Sąsiad Polski zdecydował. Pozbyli się ostatniego śmigłowca od Rosjan
Czechy pożegnały ostatni śmigłowiec Mi-8 po sześciu dekadach służby. W 24. bazie transportowej w praskich Kbelach odbyła się ceremonia zakończenia eksploatacji tej maszyny.

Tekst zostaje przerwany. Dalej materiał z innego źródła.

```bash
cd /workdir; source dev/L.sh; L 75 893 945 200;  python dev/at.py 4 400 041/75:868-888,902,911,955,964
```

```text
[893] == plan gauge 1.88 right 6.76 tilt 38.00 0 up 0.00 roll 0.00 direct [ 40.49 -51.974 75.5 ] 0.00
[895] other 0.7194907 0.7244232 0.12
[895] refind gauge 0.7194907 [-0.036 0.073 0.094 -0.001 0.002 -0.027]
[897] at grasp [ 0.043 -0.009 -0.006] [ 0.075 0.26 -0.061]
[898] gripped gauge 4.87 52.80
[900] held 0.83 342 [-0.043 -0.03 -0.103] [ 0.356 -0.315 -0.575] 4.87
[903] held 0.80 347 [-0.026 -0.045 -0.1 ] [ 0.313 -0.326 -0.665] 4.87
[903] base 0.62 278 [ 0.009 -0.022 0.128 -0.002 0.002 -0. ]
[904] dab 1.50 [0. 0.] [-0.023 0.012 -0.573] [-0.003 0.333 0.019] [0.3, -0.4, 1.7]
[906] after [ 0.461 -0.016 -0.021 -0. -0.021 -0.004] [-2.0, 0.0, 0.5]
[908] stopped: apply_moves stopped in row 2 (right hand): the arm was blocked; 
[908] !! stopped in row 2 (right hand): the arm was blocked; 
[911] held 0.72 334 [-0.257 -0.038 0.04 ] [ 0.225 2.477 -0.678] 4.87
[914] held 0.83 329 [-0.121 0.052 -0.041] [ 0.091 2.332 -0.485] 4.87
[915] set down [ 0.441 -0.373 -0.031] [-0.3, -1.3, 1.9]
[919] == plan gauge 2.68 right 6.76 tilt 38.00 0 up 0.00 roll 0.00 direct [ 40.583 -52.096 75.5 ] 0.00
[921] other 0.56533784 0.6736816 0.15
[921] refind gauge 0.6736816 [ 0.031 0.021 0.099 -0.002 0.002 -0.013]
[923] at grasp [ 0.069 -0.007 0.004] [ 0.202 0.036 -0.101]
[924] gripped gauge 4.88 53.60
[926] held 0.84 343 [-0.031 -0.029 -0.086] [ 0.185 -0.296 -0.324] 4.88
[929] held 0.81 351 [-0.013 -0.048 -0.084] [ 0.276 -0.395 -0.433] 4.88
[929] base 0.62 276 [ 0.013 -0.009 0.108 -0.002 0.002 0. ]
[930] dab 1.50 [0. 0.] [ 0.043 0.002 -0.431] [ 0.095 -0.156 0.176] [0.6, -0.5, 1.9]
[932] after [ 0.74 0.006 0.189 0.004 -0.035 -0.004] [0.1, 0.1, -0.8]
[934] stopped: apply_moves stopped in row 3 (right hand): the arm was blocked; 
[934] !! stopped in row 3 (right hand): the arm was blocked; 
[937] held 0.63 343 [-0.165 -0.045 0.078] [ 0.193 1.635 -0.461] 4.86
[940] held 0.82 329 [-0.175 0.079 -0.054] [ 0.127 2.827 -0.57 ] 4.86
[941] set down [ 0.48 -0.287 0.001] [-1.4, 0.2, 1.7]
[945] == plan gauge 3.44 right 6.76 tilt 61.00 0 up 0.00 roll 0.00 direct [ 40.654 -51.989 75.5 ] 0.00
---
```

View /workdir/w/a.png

Czechy oficjalnie pożegnały się ze śmigłowcem Mi-8, który przez sześć dekad służył w tamtejszych siłach zbrojnych. Na terenie 24. bazy transportowej w praskich Kbelach miały miejsce wyjątkowe uroczystości, co potwierdziła minister obrony, Jana Černochová.
W trakcie ceremonii ostatni lot śmigłowcem wykonał dowódca bazy, generał brygady Jaroslav Falta. Minister obrony Czech Jana Černochová podkreśliła, że Mi-8 symbolizował transportową potęgę czeskiego lotnictwa przez ponad pół wieku.
Symbol niezawodności i wyzwań finansowych
Černochová zaznaczyła, że Mi-8 stał się wzorem niezawodności, ale jednocześnie przypomniał o długotrwałym niedofinansowaniu armii. Obecnie trwa największa modernizacja czeskich sił zbrojnych od lat.
Dlaczego jest problem z recyklingiem plastiku?
Od lat 70. XX wieku śmigłowce Mi-8 wykonywały liczne zadania, w tym transportowe i desantowe, oraz specjalne misje, takie jak przewóz prezydentów i wysokich rangą urzędników. W latach 1988-1989 do Kbel przybyły cztery zmodernizowane wersje VIP tych maszyn, które mogły przewozić do 15 pasażerów i działać w trudnych warunkach pogodowych. Mi-8 były produkowane w ZSRR, a obecnie są budowane w Rosji.
Koniec epoki Mi-8
Ostatni z eksploatowanych Mi-8, oznaczony numerem 0836, został wyprodukowany w 1988 r. W ciągu swojej służby wylatał ponad 5150 godzin, stając się symbolem zakończenia pewnej ery w czeskim lotnictwie.
- Mi-8 nigdy nie zawiódł - powiedział generał Jaroslav Falta, zaznaczając, że dla wielu osób ta maszyna była częścią życia.
Na pożegnanie minister obrony wręczyła 24. bazie odznaczenie w postaci Krzyża Zasługi I stopnia. Uroczystość była hołdem dla pokoleń pilotów i techników, którzy przez lata dbali o tę legendarną maszynę na czeskim niebie.